Guan-Lin Chen houses his bodehi puppet collection in his bedroom. He started collecting these puppets in elementary school and now owns more than a hundred. Each tells a unique story in his journey toward becoming a master puppeteer.

Photo by Yijo Shen

  • Tradition in the Palm of Your Hand: Young Performers Preserve Taiwanese Bodehi Glove Puppetry

    There was a time in Fujian, China, long ago, when strings bound all puppets to their puppeteers. Never did anyone in the arts community expect that the failure of a young scholar would usher in a new era in puppetry, one without such restrictions. Nor did many artists believe that dedicated young people would still wish to interpret and sustain this tradition in the twenty-first century.

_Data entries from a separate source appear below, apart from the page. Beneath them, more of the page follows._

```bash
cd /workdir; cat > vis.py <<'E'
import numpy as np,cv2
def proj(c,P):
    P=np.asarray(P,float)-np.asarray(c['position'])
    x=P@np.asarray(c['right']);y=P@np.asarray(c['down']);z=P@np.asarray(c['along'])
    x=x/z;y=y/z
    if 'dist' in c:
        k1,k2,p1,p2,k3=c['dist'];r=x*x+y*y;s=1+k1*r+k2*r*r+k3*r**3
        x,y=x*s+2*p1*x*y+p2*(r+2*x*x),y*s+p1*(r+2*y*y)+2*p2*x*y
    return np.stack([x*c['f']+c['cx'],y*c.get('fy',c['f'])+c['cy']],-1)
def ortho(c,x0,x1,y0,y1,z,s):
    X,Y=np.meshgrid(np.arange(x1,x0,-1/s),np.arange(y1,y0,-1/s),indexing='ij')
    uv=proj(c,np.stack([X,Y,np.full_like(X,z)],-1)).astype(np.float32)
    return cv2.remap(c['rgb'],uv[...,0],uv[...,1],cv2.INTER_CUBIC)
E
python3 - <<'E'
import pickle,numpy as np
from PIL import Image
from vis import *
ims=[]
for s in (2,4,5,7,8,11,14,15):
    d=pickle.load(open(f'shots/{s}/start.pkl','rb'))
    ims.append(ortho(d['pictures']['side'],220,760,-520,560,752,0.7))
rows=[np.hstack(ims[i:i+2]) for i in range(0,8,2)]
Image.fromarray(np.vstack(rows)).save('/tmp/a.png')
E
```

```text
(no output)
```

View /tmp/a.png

    Researchers trace glove puppetry to the end of the Ming dynasty in the seventeenth century. Stories recall the form developed in Fujian Province from the marionette puppets in use since at least 200 BCE.

    The legend goes like this: a scholar named Bing-Lin Liang was sitting for the keju, a civil entrance examination in use since the seventh century. Like hundreds of other young men, he sought a bureaucratic position and, with it, the blessings of the gods for a good life. An oracle appeared to him in a dream and told him that fame was in the palm of his hand. Liang took this message as a sign of future bureaucratic success, but the results did not turn out as he expected. Dragged down by three years of failed attempts to pass the test, a frustrated Liang turned his attention to something else.

    One day, as Liang wandered the city, he came upon a marionette performance on a street side. A thought crossed his mind: if craftsmen sized puppets to the human hand, and if they dispensed with the strings, perhaps the dexterity of the whole performance would increase. His realization set free the old form of puppet performance. By cutting the strings and keeping figures small, puppeteers could manipulate a puppet more gracefully, more intuitively with one hand. A new era of puppet artistry began.

    “For the performers, it is easier to make a puppet move in a more human way, and that makes things more compelling for children in the audience,” says Guan-Lin Chen, a young Taiwanese glove puppeteer. “The intimacy created between puppets and their performers is much stronger. A puppet becomes an extended part of the performer. They must cooperate to become the character on stage.”

    A few decades later, in the 1750s, Chinese migrants brought glove puppetry, known as bodehi in the Hokkien language, across the water to Taiwan. Soon, the form became an intrinsic element of Taiwanese culture.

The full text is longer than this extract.